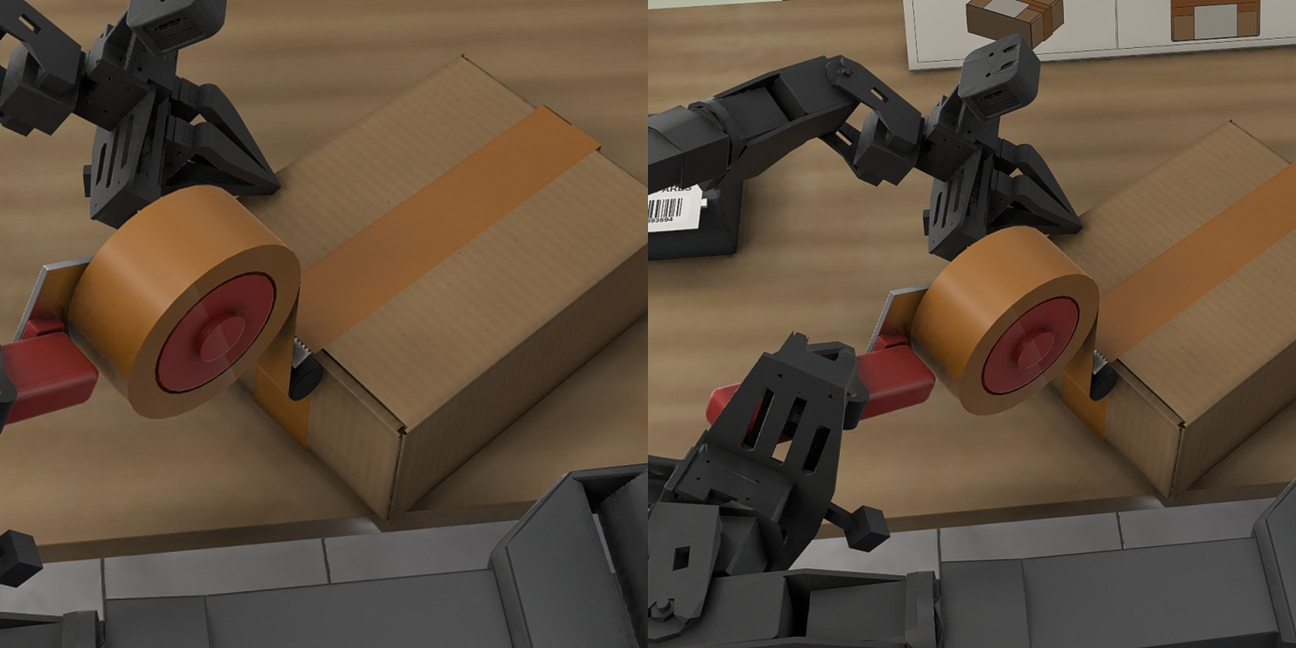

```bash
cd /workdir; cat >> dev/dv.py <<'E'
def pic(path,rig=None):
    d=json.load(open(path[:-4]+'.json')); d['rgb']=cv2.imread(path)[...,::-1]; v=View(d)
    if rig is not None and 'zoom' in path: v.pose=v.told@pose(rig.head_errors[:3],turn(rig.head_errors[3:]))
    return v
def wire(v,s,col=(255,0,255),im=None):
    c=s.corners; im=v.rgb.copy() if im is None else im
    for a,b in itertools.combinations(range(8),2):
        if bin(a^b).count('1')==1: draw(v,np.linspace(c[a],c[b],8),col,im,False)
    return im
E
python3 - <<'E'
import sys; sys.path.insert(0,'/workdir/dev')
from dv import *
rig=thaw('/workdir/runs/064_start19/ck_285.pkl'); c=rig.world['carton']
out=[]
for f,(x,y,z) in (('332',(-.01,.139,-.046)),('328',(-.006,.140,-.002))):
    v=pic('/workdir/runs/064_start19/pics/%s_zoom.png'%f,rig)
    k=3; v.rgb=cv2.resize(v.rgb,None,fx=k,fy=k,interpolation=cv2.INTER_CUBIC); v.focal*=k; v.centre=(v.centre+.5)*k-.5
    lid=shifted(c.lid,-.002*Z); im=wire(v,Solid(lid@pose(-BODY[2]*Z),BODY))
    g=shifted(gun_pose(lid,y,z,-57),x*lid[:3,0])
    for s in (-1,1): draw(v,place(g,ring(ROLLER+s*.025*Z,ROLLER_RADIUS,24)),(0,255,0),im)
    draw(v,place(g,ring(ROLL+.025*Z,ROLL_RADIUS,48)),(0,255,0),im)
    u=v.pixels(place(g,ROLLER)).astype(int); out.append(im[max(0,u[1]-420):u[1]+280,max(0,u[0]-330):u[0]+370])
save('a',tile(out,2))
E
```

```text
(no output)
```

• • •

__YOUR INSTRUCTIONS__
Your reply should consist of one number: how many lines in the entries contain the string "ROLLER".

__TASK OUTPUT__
2